January 22, 2012

BOOK OF THE WEEK: WEEK FIVE, 2012

Julia Lovell, The Opium War: Drugs, Dreams and the Making of China (London: Picador, 2011) (From the bookjacket: "In October 1839 . . . a Cabinet meeting in Windsor voted to fight Britain's first Opium War (1839-42) with China, The conflict turned out to be rich in tragicomedy; in bureaucratic fumblings, military missteps, political opportunism and collaboration. Yet over the past hundred and seventy years, this strange tale of misunderstanding, incompetence and compromise has become the founding myth of modern Chinese nationalism: the start of China's heroic struggle against a Western conspiracy to destroy the county with opium and gunboat diplomacy." "Beginning withe dramas of the war itself, Julia Lovell explores its background, causes and consequences: Qing China's expansive interactions with the world beyond its borders; the mutual incomprehension that pushed both sides towards war; the hypocrisy of the British; the terrible bloodshed resulting from the Britain's technical superiority.
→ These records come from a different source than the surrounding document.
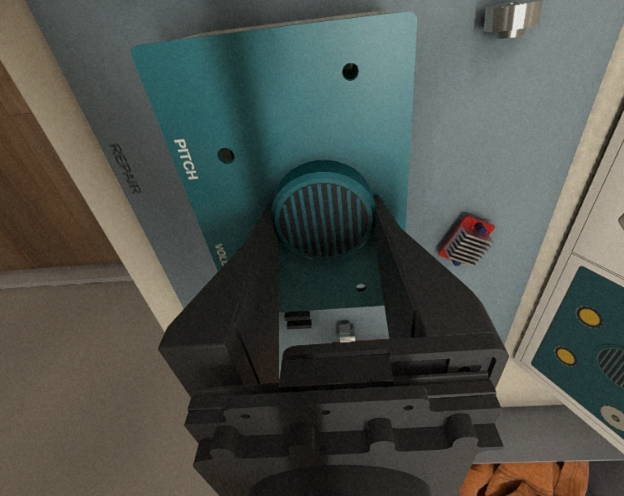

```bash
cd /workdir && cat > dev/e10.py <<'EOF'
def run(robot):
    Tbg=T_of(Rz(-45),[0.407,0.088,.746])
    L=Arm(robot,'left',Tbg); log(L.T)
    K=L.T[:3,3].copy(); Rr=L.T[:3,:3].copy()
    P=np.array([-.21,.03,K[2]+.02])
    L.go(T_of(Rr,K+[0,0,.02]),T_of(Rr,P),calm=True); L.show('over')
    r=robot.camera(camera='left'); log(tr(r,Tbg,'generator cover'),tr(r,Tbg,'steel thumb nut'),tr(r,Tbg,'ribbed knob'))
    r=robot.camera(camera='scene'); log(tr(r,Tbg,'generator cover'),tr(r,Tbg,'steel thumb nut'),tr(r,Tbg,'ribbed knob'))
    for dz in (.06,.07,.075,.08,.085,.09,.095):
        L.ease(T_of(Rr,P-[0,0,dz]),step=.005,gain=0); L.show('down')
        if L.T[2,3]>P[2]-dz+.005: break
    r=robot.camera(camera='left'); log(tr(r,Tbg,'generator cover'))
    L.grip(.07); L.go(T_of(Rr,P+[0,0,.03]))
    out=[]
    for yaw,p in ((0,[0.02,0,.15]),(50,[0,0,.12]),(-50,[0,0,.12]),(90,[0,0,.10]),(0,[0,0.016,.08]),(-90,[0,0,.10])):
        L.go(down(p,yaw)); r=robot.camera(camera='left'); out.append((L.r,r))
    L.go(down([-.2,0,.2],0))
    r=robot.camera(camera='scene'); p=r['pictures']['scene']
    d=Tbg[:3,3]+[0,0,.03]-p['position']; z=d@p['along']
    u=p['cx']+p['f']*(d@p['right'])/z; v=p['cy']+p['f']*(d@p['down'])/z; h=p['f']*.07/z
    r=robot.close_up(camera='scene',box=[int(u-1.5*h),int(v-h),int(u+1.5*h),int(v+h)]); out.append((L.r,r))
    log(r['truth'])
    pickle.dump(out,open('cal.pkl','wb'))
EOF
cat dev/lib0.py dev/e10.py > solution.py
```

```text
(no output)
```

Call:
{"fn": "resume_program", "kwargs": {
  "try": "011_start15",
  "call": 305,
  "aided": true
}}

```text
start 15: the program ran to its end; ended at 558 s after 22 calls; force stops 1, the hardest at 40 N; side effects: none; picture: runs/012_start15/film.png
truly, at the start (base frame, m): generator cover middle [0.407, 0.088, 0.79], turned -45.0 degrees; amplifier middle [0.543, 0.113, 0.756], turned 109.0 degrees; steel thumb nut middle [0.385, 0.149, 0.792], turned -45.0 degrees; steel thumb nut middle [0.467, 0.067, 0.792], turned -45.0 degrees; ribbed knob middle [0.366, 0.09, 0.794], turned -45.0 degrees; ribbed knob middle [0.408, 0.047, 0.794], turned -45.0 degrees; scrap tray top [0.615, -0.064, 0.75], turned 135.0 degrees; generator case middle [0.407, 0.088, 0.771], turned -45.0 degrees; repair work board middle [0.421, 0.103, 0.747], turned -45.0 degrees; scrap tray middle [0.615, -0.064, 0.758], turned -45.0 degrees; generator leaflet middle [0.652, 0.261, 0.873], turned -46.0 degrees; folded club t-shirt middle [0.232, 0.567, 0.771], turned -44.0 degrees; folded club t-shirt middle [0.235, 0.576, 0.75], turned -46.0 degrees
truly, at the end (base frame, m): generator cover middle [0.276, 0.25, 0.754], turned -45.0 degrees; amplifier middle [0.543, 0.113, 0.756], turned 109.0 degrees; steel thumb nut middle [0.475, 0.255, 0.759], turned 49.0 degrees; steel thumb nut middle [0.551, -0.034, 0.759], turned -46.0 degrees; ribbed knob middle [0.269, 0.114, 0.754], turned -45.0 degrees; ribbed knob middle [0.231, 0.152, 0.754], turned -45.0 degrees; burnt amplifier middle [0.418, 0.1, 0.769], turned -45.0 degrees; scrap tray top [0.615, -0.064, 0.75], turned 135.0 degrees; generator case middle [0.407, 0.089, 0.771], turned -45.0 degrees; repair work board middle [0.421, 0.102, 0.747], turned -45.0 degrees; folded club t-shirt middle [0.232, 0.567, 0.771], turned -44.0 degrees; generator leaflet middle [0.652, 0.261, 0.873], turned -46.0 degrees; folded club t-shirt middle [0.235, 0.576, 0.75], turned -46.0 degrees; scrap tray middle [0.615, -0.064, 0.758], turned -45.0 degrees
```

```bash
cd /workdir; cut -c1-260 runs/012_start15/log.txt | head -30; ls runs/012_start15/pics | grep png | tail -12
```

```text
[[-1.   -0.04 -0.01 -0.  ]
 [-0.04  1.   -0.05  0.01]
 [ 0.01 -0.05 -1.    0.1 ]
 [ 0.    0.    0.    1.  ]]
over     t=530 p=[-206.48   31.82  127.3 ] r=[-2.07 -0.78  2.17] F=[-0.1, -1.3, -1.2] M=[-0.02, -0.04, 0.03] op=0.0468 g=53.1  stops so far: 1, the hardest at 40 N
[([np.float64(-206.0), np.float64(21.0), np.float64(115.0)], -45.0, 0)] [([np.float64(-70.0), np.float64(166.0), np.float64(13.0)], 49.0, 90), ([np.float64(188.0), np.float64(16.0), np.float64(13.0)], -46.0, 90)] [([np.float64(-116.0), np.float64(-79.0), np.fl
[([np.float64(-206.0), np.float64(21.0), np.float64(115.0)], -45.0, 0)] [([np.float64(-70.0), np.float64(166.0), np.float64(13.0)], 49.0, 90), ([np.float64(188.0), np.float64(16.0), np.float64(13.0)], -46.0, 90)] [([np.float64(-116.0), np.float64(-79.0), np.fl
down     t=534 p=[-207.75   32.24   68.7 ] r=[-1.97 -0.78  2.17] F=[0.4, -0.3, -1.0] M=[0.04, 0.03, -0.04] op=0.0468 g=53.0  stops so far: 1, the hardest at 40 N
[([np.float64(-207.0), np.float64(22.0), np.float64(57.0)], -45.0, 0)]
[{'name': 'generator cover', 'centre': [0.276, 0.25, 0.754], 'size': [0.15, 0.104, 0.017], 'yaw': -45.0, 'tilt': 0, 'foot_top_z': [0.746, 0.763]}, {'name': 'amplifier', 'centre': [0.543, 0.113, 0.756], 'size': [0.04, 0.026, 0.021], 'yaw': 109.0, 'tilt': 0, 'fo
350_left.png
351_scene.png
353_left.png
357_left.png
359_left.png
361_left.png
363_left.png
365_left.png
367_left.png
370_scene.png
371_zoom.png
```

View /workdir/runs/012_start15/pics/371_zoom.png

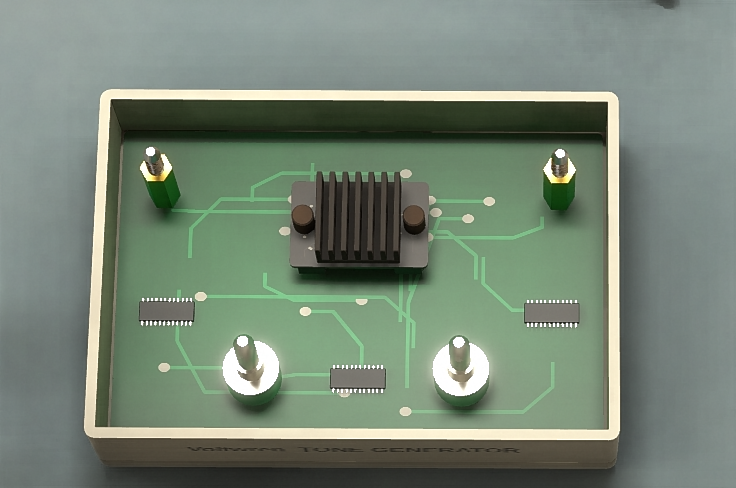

She then traces out the construction of the Opium War myth in both China and the West, via China's intensifying sense of guochi (national humiliation) and the West's fear of Yellow Peril retribution, ending in the Chinese Communist Party's ongoing efforts to harness historical memory. Through this larger narrative, she weaves the curious stories of opium's promoters and attackers--of smugglers turned gentleman; of self-loathing Chinese nationalist; of doctors who tried to detox smokers with arsenic, heroin and cocaine; of twentieth-century China's two great dictators, Chiang Kai-shek and Mao Zedong (both sworn pubic enemies of opium both bankrolled by drug-trade profits.)." The Opium War is both the story of modern china--starting form this first conflict with the West--and an analysis of the country's contemporary self-image. It explores how China's national myths mould its interactions with the outside world, how public memory is spun to serve the present, and how delusion and prejudice on both sides have bedevilled its relationship withe he modern West." Although Lovell mentions it, she does not develop the fact that all of this was triggered in an imbalance in trade between China and the West, mainly Britain. Gold was leaving Britain to may for the British appetite for Chinese goods, while the Chinese were not buying British goods. It is a reminder that the choice is not between peace and war, but rather between trade and war.).